UNITED STATES PATENT AND TRADEMARK OFFICE
SERIAL NO: 76/179488
APPLICANT: SENSORMEDICS CORPORATION
|
|
CORRESPONDENT ADDRESS: |
RETURN ADDRESS: Commissioner for Trademarks P.O. Box 1451 Alexandria, VA 22313-1451
|
MARK: SIPAP
|
|
CORRESPONDENT’S REFERENCE/DOCKET NO: N/A
CORRESPONDENT EMAIL ADDRESS: |
Please provide in all correspondence:
1. Filing date, serial number, mark and applicant's name. 2. Date of this Office Action. 3. Examining Attorney's name and Law Office number. 4. Your telephone number and e-mail address.
|
Serial Number 76/179488
On September 25, 2001, this application was suspended pending disposition of several prior pending applications. Since that time, two have been declared abandoned and are therefore moot. The third (U.S. Application No. 75/708323) has matured into a registration, but the undersigned examining attorney has determined that there is no likelihood of confusion between this mark and the applicant’s mark. Therefore, this previously cited mark is withdrawn and is no longer a bar to registration. Accordingly, the instant application is removed from suspension and examination is resumed.
Please note that this application has been reassigned to the undersigned examining attorney.
MERE DESCRIPTIVENESS – SECTION 2(e)(1)
Registration was refused under Trademark Act Section 2(e)(1), 15 U.S.C. Section 1052(e)(1), because the subject matter for which registration is sought is merely descriptive of the identified goods. The undersigned examining attorney has considered the applicant's arguments carefully but has found them unpersuasive. For the reasons below, the refusal under Section 2(e)(1) is maintained and made FINAL.
A mark is merely descriptive under Trademark Act Section 2(e)(1), 15 U.S.C. 1052(e)(1), if it describes a quality, characteristic, function, feature, purpose or use of the relevant goods. In re Gyulay, 820 F.2d 1216, 3 USPQ2d 1009 (Fed. Cir. 1987); In re Bed & Breakfast Registry, 791 F.2d 157, 229 USPQ 818 (Fed. Cir. 1986); In re MetPath Inc., 223 USPQ 88 (TTAB 1984); In re Bright‑Crest, Ltd., 204 USPQ 591 (TTAB 1979); TMEP section 1209.01(b). It is not necessary that a term describe all of the purposes, functions, characteristics or features of the goods to be merely descriptive. It is enough if the term describes one attribute of the goods. In re H.U.D.D.L.E., 216 USPQ 358 (TTAB 1982); In re MBAssociates, 180 USPQ 338 (TTAB 1973).
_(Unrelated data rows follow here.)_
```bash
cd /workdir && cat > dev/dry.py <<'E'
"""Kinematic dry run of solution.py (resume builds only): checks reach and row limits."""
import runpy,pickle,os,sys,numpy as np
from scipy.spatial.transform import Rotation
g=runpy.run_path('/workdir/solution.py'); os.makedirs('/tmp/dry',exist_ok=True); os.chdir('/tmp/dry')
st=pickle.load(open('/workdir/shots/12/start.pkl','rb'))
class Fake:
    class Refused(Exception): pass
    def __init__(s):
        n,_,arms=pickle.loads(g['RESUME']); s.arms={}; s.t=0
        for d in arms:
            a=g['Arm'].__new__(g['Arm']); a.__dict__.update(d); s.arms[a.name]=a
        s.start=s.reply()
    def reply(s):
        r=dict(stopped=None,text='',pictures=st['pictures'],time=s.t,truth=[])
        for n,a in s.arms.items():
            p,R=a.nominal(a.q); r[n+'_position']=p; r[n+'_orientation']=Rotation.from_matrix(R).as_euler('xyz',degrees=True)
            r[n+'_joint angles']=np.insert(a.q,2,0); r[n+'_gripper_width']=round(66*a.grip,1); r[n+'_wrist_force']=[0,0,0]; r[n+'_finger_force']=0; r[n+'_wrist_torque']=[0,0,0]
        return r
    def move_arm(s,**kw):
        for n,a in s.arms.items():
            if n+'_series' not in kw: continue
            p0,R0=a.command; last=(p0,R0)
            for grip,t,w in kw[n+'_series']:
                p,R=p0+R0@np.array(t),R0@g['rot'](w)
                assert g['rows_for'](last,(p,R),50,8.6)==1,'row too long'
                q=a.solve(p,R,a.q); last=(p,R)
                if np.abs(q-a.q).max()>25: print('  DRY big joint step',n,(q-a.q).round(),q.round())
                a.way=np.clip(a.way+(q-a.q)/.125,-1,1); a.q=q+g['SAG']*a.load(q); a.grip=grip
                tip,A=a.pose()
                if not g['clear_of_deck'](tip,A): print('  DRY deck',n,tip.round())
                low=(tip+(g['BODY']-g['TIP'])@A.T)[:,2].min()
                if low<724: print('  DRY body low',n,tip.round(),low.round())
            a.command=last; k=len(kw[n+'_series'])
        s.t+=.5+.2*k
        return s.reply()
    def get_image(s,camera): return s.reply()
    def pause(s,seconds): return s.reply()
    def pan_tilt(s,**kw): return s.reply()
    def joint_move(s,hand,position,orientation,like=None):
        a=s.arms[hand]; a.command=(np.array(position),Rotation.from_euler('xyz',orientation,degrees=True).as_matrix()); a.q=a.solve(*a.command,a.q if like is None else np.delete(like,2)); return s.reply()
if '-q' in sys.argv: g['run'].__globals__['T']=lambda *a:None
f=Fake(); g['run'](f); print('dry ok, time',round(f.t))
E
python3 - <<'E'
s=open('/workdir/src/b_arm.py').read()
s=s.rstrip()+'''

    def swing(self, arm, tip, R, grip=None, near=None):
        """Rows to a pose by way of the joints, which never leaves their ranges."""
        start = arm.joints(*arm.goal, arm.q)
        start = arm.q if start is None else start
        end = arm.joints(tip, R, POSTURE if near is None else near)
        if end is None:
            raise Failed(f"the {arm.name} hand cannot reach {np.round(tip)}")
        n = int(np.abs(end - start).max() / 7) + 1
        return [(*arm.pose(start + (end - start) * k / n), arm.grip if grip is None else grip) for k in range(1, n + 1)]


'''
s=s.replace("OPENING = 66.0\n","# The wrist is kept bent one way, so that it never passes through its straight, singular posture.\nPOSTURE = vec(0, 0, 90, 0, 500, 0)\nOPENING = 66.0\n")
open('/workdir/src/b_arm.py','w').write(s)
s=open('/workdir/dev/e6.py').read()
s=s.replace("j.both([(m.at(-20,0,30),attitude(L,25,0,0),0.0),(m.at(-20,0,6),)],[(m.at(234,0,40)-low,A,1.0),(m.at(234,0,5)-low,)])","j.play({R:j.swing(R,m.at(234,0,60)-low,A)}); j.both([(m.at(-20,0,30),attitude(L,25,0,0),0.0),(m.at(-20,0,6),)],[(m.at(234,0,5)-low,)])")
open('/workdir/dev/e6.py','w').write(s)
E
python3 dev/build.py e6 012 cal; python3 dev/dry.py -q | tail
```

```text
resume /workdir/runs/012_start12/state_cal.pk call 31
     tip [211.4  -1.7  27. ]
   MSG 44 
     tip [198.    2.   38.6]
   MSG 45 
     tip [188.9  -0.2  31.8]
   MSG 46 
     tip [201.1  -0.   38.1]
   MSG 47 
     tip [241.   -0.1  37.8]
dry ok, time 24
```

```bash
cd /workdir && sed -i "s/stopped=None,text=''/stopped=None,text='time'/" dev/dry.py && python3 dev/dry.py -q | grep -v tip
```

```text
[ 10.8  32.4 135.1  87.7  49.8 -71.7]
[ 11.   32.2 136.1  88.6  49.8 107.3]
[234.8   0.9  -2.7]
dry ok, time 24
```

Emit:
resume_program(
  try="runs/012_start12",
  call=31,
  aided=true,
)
The applicant applied to register the mark “SIPAP” for “pulmonary medical device, namely, a device for the delivery of intermittently increased and constant positive airway pressures to the lungs of an infant or neonate.” This term is descriptive of the applicant’s goods because it refers immediately to the nature of the goods, which the identification shows are CPAPs, also known as constant positive airway pressure devices.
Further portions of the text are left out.